L'uomo che sussurrava ai cani
Quando l’uomo ha “inventato” il cane, il mondo è diventato un posto migliore. Questo accade all’incirca 15mila anni fa, ma noi non ne parleremo perché il concetto è prettamente umano.
I cani non parlano la nostra lingua, anche se la imparano. Benché siano capaci di risolvere problemi basilari, prendere iniziative, scegliere, discernere situazioni ed avvertire pericoli, non parlano e non calcolano.

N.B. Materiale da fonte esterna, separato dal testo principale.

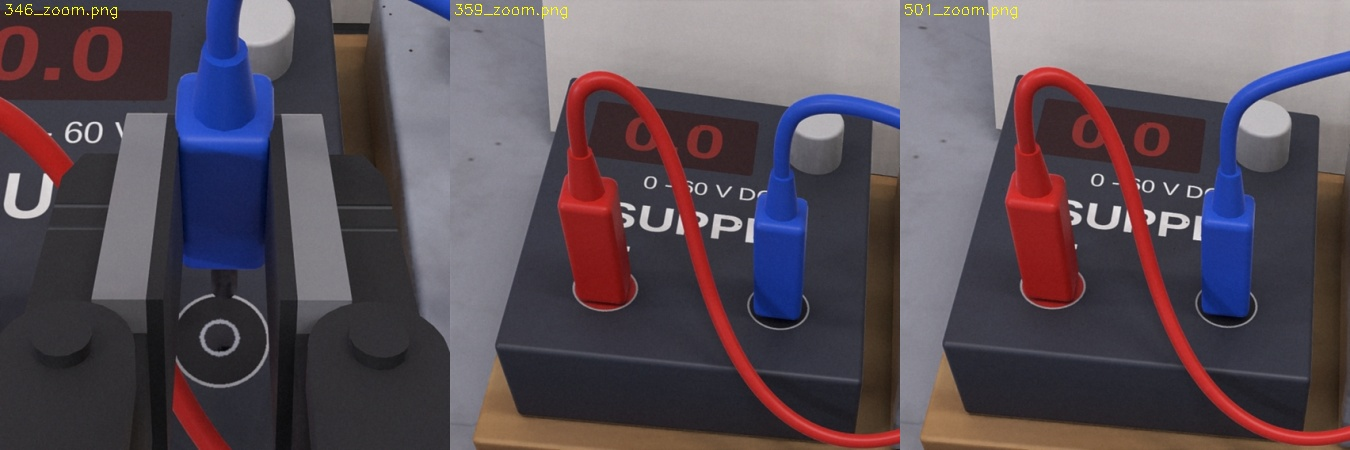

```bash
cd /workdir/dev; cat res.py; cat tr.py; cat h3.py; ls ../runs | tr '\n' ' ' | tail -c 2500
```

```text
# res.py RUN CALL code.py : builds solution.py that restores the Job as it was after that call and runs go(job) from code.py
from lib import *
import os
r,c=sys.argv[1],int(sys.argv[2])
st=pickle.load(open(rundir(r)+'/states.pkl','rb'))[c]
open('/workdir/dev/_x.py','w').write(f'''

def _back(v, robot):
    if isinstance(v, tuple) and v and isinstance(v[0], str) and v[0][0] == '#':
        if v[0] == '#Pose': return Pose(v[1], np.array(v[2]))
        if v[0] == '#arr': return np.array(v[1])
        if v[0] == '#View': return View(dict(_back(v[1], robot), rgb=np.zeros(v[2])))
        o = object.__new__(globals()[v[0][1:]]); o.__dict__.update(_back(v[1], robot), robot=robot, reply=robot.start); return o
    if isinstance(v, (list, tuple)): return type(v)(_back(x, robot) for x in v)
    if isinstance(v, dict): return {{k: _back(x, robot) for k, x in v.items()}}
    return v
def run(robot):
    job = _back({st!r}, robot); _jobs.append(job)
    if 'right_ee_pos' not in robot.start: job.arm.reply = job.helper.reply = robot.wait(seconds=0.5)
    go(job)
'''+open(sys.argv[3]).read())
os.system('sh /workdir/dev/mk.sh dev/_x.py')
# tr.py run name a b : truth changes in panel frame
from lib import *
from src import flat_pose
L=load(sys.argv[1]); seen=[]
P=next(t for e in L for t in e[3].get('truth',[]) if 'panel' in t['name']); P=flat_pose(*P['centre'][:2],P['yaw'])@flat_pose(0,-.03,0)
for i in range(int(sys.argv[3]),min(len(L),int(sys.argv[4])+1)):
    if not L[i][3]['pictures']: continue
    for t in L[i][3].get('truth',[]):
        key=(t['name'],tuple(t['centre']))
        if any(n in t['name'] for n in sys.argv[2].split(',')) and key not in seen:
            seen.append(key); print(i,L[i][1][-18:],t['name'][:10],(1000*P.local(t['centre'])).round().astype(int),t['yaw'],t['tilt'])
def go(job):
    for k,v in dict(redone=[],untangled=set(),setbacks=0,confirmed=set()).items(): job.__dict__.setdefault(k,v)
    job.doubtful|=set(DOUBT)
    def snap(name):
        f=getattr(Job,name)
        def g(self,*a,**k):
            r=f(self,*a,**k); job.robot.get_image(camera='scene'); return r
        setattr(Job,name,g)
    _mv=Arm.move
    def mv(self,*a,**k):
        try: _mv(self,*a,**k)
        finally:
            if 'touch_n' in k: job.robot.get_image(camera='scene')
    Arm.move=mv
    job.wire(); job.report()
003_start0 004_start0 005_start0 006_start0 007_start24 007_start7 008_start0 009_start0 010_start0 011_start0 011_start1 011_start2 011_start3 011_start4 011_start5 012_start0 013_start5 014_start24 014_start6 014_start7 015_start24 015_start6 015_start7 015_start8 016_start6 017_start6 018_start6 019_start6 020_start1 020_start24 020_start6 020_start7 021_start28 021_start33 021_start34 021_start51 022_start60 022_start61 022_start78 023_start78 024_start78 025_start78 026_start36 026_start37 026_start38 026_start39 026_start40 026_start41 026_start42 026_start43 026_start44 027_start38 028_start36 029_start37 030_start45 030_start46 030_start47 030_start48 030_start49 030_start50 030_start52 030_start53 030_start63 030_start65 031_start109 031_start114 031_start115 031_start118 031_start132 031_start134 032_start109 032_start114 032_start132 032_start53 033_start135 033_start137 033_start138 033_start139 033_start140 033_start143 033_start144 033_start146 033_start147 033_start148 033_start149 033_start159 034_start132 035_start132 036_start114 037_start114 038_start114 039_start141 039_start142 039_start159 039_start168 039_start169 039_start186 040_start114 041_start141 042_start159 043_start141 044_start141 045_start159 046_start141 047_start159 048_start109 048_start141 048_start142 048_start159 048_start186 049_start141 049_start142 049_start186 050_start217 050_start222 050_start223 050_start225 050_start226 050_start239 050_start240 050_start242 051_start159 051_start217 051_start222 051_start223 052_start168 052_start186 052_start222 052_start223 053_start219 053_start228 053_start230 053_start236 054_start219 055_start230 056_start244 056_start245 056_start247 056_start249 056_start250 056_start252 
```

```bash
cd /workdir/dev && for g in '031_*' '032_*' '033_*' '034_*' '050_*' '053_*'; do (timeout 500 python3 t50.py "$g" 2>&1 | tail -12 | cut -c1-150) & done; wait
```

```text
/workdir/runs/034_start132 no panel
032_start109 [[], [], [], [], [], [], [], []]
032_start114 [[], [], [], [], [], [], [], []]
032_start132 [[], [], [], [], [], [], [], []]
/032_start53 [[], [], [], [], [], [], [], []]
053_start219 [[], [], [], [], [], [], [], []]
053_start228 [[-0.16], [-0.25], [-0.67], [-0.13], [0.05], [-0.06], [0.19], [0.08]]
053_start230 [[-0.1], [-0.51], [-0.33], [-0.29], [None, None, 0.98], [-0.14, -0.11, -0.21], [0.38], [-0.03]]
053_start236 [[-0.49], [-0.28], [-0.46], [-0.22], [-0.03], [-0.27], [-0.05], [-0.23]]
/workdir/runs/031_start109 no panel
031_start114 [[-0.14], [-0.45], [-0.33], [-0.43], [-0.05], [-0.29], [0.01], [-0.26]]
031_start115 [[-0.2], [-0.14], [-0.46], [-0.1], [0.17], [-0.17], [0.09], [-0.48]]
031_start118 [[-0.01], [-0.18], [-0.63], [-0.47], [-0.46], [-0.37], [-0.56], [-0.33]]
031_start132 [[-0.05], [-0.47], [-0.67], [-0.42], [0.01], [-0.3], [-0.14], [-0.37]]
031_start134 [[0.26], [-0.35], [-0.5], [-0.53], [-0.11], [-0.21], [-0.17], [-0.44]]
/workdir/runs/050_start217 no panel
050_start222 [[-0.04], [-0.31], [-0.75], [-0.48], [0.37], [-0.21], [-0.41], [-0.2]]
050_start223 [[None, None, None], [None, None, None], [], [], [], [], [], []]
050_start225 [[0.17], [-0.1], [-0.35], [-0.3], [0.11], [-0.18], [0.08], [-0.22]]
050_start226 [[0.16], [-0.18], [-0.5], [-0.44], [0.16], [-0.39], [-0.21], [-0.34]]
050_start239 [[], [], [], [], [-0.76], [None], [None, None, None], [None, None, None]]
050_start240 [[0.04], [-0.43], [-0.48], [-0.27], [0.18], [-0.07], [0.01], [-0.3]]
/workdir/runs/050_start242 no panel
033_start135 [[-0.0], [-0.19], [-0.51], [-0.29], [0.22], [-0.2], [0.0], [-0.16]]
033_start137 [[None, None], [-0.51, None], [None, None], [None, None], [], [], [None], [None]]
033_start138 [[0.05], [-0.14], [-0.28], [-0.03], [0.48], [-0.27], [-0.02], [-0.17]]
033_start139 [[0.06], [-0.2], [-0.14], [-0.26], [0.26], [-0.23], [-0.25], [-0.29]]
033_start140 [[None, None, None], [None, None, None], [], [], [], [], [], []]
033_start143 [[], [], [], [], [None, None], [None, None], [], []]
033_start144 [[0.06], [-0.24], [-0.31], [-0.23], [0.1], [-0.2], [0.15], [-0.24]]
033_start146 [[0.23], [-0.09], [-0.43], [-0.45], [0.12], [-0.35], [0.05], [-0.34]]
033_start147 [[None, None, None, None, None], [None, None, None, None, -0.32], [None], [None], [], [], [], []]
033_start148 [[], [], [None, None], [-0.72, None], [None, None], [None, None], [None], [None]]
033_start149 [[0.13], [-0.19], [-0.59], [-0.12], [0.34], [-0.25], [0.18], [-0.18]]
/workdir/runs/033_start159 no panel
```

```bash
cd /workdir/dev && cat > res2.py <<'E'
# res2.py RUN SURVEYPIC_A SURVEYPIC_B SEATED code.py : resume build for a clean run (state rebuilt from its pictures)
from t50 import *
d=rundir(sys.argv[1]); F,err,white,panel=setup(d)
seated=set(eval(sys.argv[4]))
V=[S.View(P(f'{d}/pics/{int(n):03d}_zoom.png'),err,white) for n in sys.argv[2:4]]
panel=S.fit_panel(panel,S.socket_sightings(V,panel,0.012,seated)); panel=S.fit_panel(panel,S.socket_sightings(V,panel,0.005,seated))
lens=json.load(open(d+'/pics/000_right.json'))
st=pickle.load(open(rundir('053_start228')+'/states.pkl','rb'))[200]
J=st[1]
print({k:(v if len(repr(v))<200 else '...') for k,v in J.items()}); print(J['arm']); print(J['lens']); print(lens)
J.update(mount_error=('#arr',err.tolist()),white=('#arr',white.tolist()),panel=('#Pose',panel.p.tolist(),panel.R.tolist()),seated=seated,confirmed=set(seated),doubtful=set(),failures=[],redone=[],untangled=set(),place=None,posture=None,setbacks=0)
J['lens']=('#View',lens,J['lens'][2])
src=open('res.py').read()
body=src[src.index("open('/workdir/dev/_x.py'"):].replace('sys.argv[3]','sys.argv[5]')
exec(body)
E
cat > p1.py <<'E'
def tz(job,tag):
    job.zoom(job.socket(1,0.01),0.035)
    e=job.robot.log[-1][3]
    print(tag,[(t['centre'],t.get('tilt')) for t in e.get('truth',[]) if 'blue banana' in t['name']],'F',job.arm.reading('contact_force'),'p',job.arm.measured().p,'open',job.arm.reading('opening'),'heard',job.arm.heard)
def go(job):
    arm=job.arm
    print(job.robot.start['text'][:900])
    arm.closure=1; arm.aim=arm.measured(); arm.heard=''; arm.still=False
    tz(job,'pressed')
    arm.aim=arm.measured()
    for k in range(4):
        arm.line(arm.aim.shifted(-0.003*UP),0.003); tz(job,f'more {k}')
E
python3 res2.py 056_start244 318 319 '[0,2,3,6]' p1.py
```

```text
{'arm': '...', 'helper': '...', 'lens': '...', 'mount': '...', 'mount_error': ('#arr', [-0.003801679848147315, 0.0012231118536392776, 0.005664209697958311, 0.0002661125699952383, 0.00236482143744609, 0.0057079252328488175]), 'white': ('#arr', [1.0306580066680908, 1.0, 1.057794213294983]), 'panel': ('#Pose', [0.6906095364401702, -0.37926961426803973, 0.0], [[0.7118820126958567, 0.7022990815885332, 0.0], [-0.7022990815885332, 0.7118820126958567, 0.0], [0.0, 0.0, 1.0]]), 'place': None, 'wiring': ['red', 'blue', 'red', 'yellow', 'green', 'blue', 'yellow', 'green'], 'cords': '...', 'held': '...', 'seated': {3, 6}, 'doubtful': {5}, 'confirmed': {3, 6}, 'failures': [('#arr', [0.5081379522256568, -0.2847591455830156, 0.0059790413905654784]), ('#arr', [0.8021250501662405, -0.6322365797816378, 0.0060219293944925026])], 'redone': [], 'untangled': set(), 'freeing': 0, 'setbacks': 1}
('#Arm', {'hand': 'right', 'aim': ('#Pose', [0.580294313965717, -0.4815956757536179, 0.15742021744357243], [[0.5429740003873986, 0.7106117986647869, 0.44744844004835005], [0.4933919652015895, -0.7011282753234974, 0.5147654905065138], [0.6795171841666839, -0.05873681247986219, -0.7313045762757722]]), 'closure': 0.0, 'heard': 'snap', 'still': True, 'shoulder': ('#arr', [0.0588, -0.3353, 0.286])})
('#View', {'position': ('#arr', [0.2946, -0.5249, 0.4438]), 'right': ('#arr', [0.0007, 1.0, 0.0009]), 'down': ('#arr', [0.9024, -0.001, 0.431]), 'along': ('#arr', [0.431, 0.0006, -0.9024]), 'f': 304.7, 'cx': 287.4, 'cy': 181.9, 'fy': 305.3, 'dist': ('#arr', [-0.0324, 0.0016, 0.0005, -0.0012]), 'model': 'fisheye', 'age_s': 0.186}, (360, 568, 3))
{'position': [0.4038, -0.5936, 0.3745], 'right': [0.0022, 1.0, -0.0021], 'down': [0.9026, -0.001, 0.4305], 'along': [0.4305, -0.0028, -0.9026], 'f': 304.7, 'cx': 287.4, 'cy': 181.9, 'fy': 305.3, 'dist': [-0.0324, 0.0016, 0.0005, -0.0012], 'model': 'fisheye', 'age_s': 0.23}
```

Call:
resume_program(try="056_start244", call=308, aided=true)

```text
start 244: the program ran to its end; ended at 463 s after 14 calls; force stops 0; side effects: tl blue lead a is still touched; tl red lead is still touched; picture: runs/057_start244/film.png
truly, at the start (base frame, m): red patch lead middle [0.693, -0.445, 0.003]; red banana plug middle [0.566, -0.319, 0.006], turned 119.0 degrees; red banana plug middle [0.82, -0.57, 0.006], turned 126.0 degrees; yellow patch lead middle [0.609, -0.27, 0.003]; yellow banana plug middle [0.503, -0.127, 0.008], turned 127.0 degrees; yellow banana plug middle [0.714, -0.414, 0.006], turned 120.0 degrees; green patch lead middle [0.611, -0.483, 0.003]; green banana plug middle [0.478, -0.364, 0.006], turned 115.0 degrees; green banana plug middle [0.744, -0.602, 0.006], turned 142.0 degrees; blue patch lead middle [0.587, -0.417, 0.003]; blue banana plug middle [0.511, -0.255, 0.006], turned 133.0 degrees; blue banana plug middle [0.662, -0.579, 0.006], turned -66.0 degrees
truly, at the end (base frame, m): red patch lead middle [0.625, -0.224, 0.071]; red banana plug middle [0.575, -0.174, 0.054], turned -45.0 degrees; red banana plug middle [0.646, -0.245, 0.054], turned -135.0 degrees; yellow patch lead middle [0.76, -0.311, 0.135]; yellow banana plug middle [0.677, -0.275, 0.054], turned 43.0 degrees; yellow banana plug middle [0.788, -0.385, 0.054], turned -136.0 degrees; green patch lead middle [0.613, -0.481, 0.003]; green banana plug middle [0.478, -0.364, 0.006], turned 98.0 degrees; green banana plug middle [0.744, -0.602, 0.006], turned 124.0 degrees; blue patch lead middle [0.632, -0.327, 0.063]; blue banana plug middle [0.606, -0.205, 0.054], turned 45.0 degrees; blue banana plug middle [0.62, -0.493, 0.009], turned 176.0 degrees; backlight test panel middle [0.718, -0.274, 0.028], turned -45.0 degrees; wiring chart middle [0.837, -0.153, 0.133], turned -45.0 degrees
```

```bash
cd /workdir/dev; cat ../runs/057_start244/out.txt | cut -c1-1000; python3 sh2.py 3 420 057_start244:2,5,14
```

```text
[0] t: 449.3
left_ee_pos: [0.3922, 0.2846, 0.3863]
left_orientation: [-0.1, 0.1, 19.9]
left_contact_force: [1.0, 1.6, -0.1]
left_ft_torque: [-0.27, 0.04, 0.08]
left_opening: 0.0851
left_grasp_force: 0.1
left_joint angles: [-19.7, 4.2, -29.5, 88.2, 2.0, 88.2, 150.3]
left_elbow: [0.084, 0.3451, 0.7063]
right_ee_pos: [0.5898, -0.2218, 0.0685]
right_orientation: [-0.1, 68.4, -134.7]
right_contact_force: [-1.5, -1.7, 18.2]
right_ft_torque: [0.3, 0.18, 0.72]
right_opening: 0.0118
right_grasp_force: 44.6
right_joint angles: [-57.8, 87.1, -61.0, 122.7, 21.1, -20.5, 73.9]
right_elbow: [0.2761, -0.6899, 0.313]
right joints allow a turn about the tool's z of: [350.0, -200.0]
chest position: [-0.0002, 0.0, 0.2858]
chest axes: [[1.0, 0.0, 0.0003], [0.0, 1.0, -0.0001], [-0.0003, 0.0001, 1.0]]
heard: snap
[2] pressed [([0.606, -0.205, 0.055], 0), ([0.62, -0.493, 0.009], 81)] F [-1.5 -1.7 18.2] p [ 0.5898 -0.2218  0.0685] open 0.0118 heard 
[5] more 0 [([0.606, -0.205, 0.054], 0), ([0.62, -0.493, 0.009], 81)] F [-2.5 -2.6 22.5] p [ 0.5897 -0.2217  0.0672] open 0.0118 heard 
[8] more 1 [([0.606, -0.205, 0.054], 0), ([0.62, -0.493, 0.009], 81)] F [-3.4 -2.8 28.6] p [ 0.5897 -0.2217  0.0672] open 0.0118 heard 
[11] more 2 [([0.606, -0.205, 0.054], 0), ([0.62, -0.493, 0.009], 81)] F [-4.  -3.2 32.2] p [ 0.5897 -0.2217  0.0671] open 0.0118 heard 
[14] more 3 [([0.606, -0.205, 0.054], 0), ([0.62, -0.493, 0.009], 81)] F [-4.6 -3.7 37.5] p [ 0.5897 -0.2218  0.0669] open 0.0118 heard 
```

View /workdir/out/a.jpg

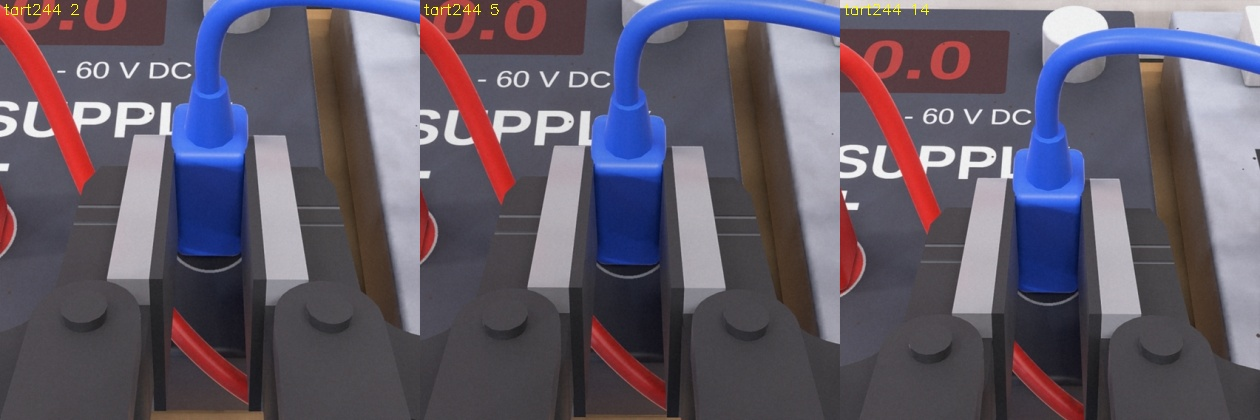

Il calcolo e l’astrazione sono aspetti tipicamente nostri. I cani non sanno farlo, sanno reagire ad uno stimolo con uno stato d’animo, conoscono la paura, l’eccitazione, il piacere, la gioia, la gratificazione e rispondono nella loro lingua a questa serie di stimoli con una serie di azioni. Queste sono dettate dalla loro natura che ha un bacino di anni e anni di evoluzione e routine comportamentali.
A volte non li capiamo e viceversa, e quindi si crea una frattura.
Noi esseri umani abbiamo il “domani”, i cani no. Non esiste astrazione per i nostri amici: quello che accade in quell’esatto istante è tutto il loro mondo. Noi lo abbiamo chiamato “qui e ora”, la natura lo chiama sopravvivenza.
Ed ecco che ci troviamo ad ammirare assorti una coccola, un gioco tra amici a quattro zampe, una corsa in un prato, vissuti con una foga a volte quasi sconsiderata, non vedendone il parallelo con il nostro mondo.
Se il vostro mondo finisse tutto lì, senza un seguito, solo in quel momento anche per voi una carezza, un gesto, un pasto, assumerebbero lo stesso enorme valore. E forse riscopriremmo quella voglia di vivere appassionatamente, voglia che, presi dai pensieri di questa selvaggia e caotica vita, spesso ci sfugge.
Questa è la parte poetica che della cinofilia viene snobbata… e anche un po’ della vita.
A volte la vita del binomio uomo-cane porta il soggetto “sviluppato” a dover scontrarsi con quella che è la propria natura, istinti atavici che serbiamo dentro di noi e troppo spesso censuriamo in favore di cose più “umane”. Ci emozioniamo troppo poco e calcoliamo molto di più.
Il cane lo sa e continua ad emozionarsi ed emozionarci lo stesso, pur vivendo i grandi drammi del mondo moderno: quelle macchine che sfrecciano, i forti rumori, la solitudine. Una volta le case erano popolate, bisognava fare la guardia a quel branco o a quel gregge, bisognava difendersi dai lupi. Ma mentre i cugini lupi sono rimasti sulle montagne, al freddo, a campare alla giornata come i clochard della loro specie, ai nostri amici sono rimaste case calde, confortevoli ma eternamente vuote.
Tutti guardano il danno fisico, pochi quello morale, soprattutto per una specie che non parla.
E così tu puoi non dargli cibo per tre giorni o acqua per due, fargli sopportare il freddo e gli stenti, farlo correre per chilometri senza farlo affaticare, ma sai come si distrugge un essere nel profondo della sua anima? Relegandolo nella solitudine della superficialità del “c’è anche domani”. Lui, che un domani non ha.
Soprattutto in questo momento così complesso per via del Covid, un augurio nasce spontaneo, che tutti possiamo imparare ad emozionarci ancora come fanno i nostri amici a quattro zampe. Loro ci insegnano senza mai giudicare, a vivere il momento con intensità. Dare quella carezza, porgere la zampa, condividere un boccone ed emozionarsi del grande dono del presente, che scaccia un po’ i pensieri del domani e ci porta nella dimensione giusta, l’unica che c’è. Qui e ora.